Repressione politica

Il 2016 è stato contrassegnato dalla contestazione delle elezioni in vari stati dell’Africa e da un aumento della repressione. In molti paesi, come Burundi, Ciad, Congo, Costa d’Avorio, Drc, Gabon, Gambia, Somalia e Uganda, leader d’opposizione e voci critiche sono stati duramente attaccati.

In maniera del tutto inaspettata, in Gambia decine di migliaia di cittadini hanno preso parte ai raduni pacifici che hanno preceduto le elezioni presidenziali, sebbene a fine anno il risultato elettorale rimanesse ancora contestato.

I mesi che hanno preceduto le elezioni sono stati segnati da gravi violazioni dei diritti dei cittadini a esprimere liberamente le loro opinioni. Decine di membri dell’opposizione sono stati arrestati e due sono deceduti in custodia, dopo essere stati sottoposti a fermo per aver partecipato alle proteste pacifiche. Trenta manifestanti sono stati condannati a tre anni di reclusione per il loro coinvolgimento nelle proteste pacifiche e altri 14 erano in attesa di processo. Tutti sono stati rilasciati su cauzione immediatamente dopo lo svolgimento delle elezioni del 1° dicembre.

Nonostante avesse inizialmente ammesso la sua sconfitta di fronte alla vittoria del leader d’opposizione Adama Barrow, il presidente Yahya Jammeh ha successivamente contestato i risultati e ha sfidato le pressioni esercitate a livello interno e internazionale rifiutandosi di cedere il potere.

Il governo dell’Uganda ha di fatto impedito al partito d’opposizione di contestare attraverso le vie legali i risultati delle elezioni di febbraio. Le forze di sicurezza hanno arrestato più volte il candidato presidenziale dottor Kizza Besigye, che sarebbe stato la parte lesa, e alcuni suoi colleghi di partito e sostenitori, anche piantonando la sua abitazione e facendo irruzione nell’ufficio del partito a Kampala.
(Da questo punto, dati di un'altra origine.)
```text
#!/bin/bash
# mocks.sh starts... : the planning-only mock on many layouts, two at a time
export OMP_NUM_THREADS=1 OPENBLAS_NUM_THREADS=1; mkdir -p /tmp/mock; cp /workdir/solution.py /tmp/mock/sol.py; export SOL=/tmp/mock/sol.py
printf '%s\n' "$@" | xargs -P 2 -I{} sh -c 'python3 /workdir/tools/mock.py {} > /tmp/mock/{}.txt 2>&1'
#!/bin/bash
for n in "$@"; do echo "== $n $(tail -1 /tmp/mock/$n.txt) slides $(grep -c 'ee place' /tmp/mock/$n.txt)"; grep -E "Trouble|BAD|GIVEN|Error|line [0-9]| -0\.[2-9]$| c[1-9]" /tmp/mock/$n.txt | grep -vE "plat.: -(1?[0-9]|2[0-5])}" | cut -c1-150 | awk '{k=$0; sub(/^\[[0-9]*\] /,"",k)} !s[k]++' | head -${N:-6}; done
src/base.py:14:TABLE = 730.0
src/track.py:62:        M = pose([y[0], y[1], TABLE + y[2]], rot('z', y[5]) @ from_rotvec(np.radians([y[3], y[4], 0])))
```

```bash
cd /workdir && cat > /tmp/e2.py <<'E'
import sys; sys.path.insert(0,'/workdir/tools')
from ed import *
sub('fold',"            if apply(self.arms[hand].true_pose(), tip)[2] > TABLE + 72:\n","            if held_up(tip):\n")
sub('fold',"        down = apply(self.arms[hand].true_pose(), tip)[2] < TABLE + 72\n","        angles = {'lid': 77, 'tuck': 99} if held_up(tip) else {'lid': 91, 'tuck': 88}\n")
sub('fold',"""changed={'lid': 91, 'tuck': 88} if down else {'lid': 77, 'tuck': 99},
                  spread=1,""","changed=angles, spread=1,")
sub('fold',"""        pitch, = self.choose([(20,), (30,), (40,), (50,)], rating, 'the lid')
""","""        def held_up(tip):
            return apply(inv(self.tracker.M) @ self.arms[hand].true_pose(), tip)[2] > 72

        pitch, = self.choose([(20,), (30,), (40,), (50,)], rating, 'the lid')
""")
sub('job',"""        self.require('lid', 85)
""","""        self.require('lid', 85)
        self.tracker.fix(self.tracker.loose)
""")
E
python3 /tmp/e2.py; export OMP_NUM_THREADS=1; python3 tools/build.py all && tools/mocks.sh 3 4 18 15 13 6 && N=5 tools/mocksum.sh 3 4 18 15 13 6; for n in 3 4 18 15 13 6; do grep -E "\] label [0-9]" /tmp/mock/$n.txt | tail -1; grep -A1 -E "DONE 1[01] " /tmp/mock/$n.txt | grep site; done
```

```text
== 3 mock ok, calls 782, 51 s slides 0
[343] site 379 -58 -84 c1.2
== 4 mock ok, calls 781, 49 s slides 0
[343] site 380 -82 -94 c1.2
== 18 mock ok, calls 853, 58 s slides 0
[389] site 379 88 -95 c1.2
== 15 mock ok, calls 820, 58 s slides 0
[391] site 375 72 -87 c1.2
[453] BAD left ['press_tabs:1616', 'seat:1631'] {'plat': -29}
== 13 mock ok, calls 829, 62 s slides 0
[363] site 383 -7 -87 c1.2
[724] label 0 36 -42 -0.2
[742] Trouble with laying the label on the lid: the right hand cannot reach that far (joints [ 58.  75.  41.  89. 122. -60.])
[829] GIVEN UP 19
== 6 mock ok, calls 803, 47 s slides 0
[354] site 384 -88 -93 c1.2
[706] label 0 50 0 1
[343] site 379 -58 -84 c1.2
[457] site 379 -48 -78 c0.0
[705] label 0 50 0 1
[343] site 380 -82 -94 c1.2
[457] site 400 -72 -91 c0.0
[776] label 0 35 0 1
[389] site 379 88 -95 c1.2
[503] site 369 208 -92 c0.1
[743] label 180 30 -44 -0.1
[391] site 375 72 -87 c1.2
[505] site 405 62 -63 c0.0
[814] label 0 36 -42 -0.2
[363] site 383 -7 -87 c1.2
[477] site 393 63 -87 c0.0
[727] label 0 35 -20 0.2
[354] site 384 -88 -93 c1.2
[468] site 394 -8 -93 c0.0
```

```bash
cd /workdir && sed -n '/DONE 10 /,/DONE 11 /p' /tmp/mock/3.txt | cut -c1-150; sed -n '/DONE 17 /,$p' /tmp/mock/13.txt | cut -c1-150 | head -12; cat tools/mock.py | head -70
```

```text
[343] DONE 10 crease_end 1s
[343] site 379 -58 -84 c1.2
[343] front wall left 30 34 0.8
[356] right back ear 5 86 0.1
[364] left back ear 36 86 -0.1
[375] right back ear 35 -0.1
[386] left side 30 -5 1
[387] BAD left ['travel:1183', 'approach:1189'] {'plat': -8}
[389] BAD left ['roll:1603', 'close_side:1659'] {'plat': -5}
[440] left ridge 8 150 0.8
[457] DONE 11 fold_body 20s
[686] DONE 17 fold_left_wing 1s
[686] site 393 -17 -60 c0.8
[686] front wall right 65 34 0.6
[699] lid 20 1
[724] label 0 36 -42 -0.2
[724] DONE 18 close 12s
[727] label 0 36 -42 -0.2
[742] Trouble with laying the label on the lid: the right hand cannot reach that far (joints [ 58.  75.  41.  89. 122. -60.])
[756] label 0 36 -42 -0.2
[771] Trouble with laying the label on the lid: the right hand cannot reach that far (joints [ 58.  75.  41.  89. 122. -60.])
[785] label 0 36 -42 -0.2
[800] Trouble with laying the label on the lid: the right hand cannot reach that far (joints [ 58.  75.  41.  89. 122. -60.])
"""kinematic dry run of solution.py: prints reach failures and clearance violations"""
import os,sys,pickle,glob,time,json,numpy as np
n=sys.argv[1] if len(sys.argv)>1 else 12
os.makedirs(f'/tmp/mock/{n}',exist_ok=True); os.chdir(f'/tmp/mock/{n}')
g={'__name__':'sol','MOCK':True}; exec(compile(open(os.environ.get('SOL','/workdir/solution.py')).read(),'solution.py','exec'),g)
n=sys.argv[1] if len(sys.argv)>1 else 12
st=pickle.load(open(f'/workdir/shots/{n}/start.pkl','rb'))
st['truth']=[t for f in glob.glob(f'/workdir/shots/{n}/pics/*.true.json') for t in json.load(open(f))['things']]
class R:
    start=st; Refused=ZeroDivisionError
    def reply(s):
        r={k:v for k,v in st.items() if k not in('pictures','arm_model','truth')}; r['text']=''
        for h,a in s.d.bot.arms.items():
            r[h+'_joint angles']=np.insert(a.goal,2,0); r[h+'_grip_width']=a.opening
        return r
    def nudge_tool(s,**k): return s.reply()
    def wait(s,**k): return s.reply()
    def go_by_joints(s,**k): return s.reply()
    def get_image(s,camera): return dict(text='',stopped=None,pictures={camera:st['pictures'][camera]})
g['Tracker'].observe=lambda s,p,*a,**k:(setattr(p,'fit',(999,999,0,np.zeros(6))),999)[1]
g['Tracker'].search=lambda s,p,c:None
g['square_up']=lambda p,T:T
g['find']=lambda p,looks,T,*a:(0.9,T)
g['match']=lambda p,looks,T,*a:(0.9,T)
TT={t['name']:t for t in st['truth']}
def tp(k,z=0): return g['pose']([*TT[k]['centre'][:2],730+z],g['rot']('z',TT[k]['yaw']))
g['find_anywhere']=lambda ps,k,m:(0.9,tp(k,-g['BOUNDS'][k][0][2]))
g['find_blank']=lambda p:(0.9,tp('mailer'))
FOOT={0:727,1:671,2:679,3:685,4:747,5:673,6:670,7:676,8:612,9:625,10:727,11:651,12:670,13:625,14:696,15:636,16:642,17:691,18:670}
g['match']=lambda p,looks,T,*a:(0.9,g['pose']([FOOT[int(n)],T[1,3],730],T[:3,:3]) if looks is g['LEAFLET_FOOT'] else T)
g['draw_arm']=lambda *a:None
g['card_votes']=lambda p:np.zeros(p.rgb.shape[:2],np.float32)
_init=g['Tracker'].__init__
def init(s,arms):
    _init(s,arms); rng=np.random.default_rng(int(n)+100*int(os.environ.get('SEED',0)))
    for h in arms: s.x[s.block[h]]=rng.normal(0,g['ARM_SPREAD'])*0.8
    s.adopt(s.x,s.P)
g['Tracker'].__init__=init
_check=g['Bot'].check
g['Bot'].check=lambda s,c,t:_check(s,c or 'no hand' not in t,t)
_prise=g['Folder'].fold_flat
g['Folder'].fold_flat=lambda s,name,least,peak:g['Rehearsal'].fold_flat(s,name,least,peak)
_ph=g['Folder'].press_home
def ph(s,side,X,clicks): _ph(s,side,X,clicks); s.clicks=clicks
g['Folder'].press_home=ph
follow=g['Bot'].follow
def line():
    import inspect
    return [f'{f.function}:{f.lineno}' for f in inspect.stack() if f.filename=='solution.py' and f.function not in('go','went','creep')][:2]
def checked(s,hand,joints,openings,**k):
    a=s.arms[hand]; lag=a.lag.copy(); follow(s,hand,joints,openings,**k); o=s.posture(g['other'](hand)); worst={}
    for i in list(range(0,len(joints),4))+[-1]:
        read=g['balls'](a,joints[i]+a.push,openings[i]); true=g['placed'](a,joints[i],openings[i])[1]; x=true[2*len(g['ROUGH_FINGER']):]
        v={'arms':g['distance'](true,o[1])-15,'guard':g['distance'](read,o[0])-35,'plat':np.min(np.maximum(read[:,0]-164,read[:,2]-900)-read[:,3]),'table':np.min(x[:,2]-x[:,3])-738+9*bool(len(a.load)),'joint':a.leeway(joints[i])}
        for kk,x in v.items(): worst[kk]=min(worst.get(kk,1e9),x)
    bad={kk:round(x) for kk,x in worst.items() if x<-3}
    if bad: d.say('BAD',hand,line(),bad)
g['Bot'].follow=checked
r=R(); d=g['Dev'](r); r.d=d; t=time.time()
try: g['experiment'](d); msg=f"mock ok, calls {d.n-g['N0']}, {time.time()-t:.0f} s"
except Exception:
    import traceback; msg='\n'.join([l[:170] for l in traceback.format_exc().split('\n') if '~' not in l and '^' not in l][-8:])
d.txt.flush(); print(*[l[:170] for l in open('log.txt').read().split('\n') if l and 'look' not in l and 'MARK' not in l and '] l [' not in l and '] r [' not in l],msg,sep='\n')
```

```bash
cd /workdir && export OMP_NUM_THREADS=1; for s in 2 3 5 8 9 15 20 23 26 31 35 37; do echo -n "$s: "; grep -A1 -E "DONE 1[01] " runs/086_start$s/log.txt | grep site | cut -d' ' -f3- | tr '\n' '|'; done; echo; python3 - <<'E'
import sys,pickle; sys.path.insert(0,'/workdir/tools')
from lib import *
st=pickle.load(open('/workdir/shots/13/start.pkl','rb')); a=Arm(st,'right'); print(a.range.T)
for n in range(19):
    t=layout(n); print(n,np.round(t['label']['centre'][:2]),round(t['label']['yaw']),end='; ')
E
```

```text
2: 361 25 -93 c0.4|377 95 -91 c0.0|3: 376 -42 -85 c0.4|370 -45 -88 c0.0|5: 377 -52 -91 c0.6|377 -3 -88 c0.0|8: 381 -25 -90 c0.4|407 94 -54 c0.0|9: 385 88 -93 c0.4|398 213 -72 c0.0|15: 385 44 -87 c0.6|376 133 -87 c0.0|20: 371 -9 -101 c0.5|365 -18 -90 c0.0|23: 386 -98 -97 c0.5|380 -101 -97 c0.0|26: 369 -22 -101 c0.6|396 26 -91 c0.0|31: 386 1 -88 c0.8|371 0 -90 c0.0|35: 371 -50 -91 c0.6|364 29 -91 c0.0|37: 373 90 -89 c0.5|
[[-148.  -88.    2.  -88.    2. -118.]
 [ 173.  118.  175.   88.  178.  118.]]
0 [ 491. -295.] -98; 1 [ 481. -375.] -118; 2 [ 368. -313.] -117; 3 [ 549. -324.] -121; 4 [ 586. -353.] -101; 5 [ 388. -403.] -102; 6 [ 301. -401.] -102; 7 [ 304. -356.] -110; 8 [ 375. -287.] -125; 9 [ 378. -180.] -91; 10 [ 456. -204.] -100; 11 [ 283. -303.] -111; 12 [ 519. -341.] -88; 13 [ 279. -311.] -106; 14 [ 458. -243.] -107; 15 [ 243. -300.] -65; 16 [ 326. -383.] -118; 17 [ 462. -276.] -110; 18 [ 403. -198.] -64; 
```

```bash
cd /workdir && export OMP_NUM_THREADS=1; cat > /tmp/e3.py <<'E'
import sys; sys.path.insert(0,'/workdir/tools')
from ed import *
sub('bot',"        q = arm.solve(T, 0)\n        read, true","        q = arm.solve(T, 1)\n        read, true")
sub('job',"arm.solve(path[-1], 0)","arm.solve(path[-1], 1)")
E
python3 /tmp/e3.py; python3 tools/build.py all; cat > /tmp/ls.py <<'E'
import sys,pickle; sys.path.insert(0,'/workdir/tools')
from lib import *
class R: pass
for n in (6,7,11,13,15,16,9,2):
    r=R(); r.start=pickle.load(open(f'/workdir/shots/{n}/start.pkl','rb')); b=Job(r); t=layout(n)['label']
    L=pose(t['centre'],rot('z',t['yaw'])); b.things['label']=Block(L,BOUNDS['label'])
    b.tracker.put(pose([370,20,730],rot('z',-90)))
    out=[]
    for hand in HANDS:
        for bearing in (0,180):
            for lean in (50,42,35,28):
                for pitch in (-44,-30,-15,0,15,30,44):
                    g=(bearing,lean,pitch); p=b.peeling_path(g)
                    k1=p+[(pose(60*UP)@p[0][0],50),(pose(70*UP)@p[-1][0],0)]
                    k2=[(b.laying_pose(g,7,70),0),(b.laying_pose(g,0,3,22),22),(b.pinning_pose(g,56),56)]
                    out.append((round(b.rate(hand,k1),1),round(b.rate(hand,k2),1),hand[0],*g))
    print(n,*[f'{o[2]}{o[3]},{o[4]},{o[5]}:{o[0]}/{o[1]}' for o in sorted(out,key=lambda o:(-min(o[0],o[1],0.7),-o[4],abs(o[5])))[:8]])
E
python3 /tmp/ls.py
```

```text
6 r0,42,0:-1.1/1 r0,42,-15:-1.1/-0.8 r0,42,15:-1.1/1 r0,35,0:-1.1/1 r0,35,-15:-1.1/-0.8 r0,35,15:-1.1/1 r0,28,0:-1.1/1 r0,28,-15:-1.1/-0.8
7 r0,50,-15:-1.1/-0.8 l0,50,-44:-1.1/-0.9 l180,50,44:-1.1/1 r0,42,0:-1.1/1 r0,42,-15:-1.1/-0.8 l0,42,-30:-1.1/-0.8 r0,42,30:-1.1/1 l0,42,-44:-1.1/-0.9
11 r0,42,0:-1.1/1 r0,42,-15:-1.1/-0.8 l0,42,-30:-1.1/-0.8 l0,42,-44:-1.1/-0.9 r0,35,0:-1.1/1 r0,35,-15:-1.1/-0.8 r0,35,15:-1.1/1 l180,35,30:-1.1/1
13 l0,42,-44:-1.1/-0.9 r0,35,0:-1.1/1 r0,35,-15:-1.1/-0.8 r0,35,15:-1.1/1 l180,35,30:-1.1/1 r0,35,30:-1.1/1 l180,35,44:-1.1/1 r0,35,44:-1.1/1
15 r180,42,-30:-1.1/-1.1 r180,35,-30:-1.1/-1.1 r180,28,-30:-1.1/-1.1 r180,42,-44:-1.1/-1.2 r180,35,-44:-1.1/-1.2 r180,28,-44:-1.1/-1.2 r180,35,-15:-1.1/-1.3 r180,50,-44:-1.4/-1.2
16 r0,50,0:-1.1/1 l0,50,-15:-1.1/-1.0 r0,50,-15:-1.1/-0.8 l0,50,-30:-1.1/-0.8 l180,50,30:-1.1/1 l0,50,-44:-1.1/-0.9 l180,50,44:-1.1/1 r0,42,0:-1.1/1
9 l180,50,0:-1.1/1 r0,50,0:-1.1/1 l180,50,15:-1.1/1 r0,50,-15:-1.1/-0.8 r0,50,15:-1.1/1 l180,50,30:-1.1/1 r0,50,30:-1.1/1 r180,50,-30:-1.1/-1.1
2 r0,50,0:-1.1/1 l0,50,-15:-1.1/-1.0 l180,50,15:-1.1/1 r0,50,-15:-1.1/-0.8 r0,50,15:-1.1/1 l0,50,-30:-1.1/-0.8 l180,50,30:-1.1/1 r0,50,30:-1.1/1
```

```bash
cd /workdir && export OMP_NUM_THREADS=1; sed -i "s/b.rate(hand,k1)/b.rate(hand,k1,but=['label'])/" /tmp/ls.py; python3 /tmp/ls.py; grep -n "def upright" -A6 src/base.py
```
Nella Drc, le autorità hanno messo in atto un sistematico giro di vite contro quanti si opponevano al tentativo del presidente Joseph Kabila di rimanere al potere oltre la scadenza del secondo mandato sancito costituzionalmente, ovvero dicembre, e contro coloro che avevano criticato i rinvii delle elezioni. Gli agenti di sicurezza hanno arrestato e vessato coloro che avevano assunto una posizione esplicita nell’ambito del dibattito costituzionale o denunciato violazioni dei diritti umani, accusandoli di tradire il paese.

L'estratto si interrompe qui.